Taub and Silver have been friends for a number of years, Molo told the jurors—not close, but still friends within the Orthodox community. The grants, which came from a state health care fund, went to research conducted by Columbia University’s Mesothelioma Center and Columbia-Presbyterian Hospital, in which Taub was involved.
“These allegations are insulting to the work, the fine work that Dr. Taub has done,” Molo said, adding, “they ignore the realities of relationships.”
Molo told the jurors he was confident that after they reviewed the evidence, “You will not find that Mr. Silver had a corrupt intent. You will not find there is a bribery scheme.”
“Mr. Silver did not sell his office. That did not happen.”
After openings, the trial went immediately to witnesses. The first was Assemblywoman Amy Paulin, who set the stage on the workings of the Assembly and the power of the speaker’s post. She said few Democrats would ever challenge Silver for the speaker’s position.
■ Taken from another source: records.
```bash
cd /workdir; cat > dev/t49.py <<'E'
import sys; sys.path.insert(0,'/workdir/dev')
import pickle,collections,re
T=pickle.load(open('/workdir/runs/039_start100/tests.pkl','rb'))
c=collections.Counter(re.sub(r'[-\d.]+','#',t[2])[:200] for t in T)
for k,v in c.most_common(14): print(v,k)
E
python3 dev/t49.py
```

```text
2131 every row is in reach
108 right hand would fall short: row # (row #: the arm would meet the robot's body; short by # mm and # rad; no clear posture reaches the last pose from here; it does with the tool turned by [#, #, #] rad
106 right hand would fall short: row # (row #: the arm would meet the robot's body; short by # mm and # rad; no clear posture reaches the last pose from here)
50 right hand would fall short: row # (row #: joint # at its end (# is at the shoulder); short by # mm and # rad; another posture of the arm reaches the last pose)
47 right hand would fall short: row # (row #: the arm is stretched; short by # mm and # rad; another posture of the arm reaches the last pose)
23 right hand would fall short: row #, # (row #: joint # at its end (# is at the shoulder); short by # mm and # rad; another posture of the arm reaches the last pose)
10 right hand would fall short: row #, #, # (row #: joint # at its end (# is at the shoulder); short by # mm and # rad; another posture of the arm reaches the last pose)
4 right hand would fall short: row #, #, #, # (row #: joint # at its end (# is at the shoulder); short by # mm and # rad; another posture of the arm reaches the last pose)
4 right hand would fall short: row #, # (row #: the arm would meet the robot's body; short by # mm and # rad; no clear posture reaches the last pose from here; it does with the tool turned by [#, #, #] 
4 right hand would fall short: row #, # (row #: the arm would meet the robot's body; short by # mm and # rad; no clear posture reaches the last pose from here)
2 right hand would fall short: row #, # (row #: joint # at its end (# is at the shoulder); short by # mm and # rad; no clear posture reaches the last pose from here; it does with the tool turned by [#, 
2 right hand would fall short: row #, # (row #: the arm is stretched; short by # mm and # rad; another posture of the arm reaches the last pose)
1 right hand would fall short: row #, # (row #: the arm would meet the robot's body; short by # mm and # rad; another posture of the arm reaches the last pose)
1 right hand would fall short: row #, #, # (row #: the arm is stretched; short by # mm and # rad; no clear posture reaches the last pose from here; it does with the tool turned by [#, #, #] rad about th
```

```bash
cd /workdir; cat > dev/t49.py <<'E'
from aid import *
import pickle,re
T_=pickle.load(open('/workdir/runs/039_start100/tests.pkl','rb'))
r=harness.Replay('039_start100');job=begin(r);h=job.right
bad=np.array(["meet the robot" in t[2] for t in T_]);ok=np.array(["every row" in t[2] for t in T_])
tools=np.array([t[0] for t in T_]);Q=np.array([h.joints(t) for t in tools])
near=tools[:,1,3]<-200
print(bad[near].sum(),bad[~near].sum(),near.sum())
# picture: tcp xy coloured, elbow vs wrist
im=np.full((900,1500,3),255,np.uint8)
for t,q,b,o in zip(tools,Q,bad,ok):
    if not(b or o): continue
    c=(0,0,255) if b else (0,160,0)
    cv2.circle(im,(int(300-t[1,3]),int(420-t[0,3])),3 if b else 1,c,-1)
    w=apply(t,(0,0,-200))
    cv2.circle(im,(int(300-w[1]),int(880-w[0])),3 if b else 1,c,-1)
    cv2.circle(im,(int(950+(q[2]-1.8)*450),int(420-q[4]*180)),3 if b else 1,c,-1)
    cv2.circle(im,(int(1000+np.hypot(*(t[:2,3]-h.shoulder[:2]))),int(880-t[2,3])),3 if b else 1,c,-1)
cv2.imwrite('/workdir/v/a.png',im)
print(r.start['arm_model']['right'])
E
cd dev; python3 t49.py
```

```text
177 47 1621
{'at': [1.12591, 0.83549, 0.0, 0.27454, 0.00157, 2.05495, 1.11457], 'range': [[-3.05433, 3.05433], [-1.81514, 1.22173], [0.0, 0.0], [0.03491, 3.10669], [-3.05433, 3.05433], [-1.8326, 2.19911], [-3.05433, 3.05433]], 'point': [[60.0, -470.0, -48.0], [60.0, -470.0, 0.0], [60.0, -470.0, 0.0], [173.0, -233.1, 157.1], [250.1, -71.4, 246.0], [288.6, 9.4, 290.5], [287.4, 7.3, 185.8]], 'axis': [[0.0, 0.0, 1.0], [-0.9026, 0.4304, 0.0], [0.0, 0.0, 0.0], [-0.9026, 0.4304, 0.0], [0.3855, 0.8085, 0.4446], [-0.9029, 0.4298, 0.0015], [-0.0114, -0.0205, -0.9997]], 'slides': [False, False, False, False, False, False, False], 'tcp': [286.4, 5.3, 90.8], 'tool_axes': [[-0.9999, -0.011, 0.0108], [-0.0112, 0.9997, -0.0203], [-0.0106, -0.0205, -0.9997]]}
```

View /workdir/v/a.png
When Assistant U.S. Attorney Howard Master questioned Paulin on discretionary funding in the state budget, she said she did not know that “there was money going to Columbia” or that state money was being granted to a research center.
The second witness was Weitz & Luxenberg founder Perry Weitz, who described his firm, saying it had grown to about 100 lawyers and that in some years, asbestos litigation is a primary source of revenue.
Weitz said he and his co-partner, Arthur Luxenberg, hired Silver in 2002. He said Silver was not expected to do work for the firm or bring in asbestos cases, but was hired based on his prestige as Assembly speaker. “We thought it would help with the brand of the firm,” he said.
Under questioning from Cohen, Weitz said he learned during a firm lunch that Silver was getting referrals of asbestos cases. He said it would come up once in a while that Silver had gotten cases from Taub.
After Cohen asked Weitz if he was told that state money had been granted to Taub’s research center, Weitz said Silver never told him anything about any state grants, and added that he never met Taub.
Before Silver received referrals from Taub, a young attorney at his firm also had gotten one or two cases from Taub, Weitz said.
Weitz is expected to continue his testimony Wednesday morning, followed by Taub, before Southern District Judge Valerie Caproni.
In addition to Molo, Silver’s defense team includes Joel Cohen, of counsel to Stroock & Stroock & Lavan and MoloLamken partners Justin Shur and Robert Kry.
Cohen and Master are part of a team that includes Southern District Assistant U.S. Attorneys Andrew Goldstein and James McDonald.